Korean Spicy Cold Noodles

Here’s what Kerissa has to say about it:

Having lived in Korea, where summers are not only hot but extremely humid, when I think summer, I think spicy cold noodles (bibim guksu in Korean). Also, having grown up in a very hot part of California with a mother who literally forbade us to turn on the oven from June until October, I understand the importance of dishes that require little to no cooking to get us through these hottest of months.

However, do not be fooled by the simplicity of preparation. Korean food, and in particular these Korean noodles, are extremely flavorful. Between the red chile paste, sesame oil and rice vinegar these noodles hit all the flavor notes: spicy, sweet, salty, tangy and nutty.

Feel free to use the dressing to make any variety of cool summer dishes. It would make a great salad simply by tossing with lettuce or thinly sliced cucumbers, or even being poured over sliced cold tofu or cooked chicken.

Do you have a favorite cold noodle dish for hot summer days? Please let us know about it in the comments.

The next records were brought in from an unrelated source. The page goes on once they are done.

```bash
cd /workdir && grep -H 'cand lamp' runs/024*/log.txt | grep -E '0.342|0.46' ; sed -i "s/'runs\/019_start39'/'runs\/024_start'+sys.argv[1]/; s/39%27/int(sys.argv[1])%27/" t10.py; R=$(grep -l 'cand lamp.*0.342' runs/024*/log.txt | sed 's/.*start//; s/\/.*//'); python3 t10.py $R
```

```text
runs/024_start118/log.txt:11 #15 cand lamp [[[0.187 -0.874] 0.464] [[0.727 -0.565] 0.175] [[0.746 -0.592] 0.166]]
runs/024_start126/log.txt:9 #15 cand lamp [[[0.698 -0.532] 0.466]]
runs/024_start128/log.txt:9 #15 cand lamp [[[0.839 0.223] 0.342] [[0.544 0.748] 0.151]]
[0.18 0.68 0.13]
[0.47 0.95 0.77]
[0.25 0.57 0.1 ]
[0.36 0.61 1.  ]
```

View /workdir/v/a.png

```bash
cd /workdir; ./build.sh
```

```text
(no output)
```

Korean Spicy Cold Noodles Recipe

  • Prep time: 20 minutes
  • Cook time: 10 minutes
  • Yield: Serves 3-4

Japanese soba (buckwheat) noodles are used for this recipe, which you can usually find in the international section of the grocery store. You can also use somen noodles, Korean wheat noodles (guksu), arrow root noodles, sweet potato starch noodles, or even spaghetti or angel hair pasta.

The toppings are flexible as well. Add, subtract, adjust to your taste and availability.


  • 1 lb soba (buckwheat) noodles (can sub practically any favorite noodle)

Choose from assorted toppings:

  • Lettuce, thinly sliced
  • Green and/or red cabbage, thinly sliced
  • Cucumber, julienned
  • Carrot, julienned
  • Asian pear, julienned
  • Green onions, thinly sliced
  • Sesame (perilla) leaves, thinly sliced (while traditional for this dish, you can skip)
  • Radish sprouts
  • Cabbage and/or radish kimchi
  • 2 hard boiled eggs


  • 4 Tbsp Korean red chili paste (gochu jang)*
  • 4 Tbsp rice vinegar (un-seasoned or seasoned will both work)
  • 2 Tbsp soy sauce
  • 2 Tbsp honey
  • 2 Tbsp brown sugar (light or dark)
  • 2 Tbsp toasted sesame oil
  • 2 Tbsp toasted sesame seeds

* Korean red chile paste is a thick, sweet, and slightly garlicky paste made of fermented red chiles. It is available at some asian food stores and at Korean markets. If it is unavailable in your area feel free to use this substitute with similar results:

1 tablespoon hot paprika (or can use 1 tablespoon Hungarian sweet paprika plus 1/2 teaspoon cayenne pepper)
5 teaspoons corn syrup (light or dark)
1 teaspoon miso paste (miso is fermented and will help approximate the flavor of the gochu jang, if you don't have it, you can omit)
1 mashed garlic clove
1 tablespoon water
Salt, to taste


1 Boil water for noodles: On the stovetop, fill a medium large pot with water and bring to a boil.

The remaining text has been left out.